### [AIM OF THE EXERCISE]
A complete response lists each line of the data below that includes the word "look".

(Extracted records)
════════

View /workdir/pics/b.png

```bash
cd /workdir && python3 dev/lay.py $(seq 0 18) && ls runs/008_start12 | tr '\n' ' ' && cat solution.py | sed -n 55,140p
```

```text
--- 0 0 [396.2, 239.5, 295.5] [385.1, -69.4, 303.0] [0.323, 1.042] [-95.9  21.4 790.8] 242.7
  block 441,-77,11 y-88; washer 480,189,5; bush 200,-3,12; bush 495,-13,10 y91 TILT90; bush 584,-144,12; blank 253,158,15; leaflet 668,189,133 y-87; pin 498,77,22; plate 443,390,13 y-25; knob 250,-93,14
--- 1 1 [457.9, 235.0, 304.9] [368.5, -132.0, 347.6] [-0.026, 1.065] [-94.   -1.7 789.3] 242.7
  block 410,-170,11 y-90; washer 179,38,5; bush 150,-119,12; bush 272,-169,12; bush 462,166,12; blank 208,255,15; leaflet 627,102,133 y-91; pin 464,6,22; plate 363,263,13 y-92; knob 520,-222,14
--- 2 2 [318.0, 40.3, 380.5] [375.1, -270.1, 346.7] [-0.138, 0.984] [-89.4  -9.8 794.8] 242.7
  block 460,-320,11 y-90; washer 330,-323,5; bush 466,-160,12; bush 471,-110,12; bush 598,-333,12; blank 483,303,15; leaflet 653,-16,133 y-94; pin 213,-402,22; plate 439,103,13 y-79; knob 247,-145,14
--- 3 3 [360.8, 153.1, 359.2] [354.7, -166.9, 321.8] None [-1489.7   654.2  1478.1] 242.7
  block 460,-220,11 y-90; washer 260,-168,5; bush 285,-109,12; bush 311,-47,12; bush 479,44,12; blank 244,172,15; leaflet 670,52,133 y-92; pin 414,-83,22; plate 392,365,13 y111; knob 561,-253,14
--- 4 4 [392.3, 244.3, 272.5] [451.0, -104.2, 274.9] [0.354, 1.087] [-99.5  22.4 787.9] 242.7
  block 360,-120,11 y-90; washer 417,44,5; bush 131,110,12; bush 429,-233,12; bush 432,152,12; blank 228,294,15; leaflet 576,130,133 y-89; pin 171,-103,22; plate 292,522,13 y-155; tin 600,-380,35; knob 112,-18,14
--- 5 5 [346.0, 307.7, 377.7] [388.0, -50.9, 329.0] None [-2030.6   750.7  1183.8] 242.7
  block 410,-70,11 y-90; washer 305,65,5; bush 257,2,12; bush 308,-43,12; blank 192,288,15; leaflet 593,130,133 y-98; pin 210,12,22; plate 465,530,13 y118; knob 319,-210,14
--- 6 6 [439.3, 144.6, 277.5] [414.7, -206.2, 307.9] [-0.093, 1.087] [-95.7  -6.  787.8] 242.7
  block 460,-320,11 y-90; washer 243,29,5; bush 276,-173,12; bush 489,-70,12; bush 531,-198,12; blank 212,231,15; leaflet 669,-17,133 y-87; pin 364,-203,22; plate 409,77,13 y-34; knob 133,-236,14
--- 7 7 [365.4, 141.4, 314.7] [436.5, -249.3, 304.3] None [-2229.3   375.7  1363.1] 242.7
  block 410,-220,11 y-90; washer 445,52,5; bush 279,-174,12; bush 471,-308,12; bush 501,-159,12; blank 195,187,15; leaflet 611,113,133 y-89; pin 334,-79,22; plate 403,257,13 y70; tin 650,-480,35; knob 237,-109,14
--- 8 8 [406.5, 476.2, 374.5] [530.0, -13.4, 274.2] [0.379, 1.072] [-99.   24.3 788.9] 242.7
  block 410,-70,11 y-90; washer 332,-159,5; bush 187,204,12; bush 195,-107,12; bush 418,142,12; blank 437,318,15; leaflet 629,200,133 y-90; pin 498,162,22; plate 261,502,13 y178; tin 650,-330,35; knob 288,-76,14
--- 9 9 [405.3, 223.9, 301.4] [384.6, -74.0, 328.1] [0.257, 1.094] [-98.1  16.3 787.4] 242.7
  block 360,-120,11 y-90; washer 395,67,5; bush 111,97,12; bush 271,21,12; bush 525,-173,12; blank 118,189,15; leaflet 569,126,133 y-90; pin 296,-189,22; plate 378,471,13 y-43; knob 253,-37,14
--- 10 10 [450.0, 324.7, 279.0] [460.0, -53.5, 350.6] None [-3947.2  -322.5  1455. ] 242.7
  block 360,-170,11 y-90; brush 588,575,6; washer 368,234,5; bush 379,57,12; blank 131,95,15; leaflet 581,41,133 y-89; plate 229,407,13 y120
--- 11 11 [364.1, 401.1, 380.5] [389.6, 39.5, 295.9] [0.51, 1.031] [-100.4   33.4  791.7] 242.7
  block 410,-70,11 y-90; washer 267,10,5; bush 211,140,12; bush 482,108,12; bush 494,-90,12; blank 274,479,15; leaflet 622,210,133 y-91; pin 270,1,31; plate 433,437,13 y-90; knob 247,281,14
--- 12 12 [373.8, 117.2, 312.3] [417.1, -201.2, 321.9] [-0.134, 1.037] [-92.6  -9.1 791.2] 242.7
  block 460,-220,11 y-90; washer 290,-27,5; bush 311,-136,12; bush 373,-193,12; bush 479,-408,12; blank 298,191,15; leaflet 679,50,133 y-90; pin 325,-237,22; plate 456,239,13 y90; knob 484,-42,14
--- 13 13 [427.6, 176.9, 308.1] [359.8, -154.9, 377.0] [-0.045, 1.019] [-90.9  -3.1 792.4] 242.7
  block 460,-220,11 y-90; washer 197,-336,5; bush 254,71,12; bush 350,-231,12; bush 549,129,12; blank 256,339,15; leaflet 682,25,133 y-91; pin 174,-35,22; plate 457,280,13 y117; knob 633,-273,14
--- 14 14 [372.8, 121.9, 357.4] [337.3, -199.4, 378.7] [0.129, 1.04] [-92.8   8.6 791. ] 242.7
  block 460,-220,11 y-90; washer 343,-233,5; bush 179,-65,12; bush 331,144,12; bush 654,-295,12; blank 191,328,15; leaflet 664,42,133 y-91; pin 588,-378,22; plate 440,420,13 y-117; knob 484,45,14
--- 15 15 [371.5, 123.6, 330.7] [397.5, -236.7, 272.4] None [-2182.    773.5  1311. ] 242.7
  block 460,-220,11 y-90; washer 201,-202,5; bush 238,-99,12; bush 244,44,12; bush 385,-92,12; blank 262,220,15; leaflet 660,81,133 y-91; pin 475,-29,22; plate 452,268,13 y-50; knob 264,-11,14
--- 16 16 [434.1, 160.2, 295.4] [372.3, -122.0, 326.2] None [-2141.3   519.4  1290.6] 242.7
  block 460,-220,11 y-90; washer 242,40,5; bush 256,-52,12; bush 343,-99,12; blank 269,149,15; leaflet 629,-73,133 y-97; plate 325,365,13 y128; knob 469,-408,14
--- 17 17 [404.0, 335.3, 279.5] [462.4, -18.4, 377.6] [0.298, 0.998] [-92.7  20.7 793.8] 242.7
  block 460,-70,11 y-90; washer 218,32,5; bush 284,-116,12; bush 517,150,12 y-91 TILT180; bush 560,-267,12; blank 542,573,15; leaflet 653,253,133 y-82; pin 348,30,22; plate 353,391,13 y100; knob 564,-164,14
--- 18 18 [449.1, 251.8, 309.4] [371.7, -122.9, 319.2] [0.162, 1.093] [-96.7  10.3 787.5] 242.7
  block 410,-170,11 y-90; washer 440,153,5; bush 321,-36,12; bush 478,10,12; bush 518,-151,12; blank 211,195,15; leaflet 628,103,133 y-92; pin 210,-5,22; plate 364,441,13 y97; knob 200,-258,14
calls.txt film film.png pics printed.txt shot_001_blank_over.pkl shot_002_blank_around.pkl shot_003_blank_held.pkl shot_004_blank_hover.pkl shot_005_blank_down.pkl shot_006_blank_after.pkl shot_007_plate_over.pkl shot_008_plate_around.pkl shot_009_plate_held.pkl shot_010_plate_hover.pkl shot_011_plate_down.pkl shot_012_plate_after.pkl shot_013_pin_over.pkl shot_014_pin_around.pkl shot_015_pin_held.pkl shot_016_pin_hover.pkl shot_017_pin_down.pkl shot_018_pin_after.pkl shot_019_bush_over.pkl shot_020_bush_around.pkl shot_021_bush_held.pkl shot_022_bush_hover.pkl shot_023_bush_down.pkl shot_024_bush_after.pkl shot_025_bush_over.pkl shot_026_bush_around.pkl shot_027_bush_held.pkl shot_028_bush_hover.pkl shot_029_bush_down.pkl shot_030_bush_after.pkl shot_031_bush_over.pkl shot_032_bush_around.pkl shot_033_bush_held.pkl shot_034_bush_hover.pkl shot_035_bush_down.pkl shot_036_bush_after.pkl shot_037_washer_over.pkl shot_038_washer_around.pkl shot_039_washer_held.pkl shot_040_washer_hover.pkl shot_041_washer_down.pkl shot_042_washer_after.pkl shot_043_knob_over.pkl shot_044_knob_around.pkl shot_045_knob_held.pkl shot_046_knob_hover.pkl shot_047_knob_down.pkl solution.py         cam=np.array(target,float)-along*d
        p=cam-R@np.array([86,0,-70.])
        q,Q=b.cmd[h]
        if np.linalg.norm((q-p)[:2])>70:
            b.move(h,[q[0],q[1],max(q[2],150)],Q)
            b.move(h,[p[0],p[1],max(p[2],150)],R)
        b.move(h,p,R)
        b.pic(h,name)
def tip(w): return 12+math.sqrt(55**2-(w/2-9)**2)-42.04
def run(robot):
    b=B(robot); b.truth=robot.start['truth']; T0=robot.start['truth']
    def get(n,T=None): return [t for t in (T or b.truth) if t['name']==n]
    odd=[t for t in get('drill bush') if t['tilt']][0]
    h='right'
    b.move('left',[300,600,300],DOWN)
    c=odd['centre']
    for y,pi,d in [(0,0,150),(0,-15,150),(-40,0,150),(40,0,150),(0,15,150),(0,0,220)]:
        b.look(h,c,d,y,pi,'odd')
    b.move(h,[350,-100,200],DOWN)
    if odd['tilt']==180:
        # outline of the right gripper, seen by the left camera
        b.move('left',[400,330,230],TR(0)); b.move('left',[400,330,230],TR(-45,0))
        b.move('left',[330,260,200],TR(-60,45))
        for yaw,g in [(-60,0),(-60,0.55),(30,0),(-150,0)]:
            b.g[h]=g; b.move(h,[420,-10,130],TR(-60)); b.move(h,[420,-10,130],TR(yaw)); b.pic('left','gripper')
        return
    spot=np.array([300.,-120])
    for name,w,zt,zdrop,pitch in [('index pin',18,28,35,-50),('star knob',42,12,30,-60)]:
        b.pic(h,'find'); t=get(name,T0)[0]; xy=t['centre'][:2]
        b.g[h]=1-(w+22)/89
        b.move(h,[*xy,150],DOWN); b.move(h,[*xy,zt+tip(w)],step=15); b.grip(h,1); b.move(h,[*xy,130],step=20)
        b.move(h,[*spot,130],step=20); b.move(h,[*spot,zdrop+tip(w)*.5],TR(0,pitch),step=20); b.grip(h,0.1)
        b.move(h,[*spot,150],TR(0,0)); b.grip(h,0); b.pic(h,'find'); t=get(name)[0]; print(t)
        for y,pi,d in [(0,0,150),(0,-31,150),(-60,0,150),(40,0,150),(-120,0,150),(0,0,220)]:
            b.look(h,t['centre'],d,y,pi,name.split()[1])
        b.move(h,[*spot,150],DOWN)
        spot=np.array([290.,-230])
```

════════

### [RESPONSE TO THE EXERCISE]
        b.look(h,c,d,y,pi,'odd')
            b.look(h,t['centre'],d,y,pi,name.split()[1])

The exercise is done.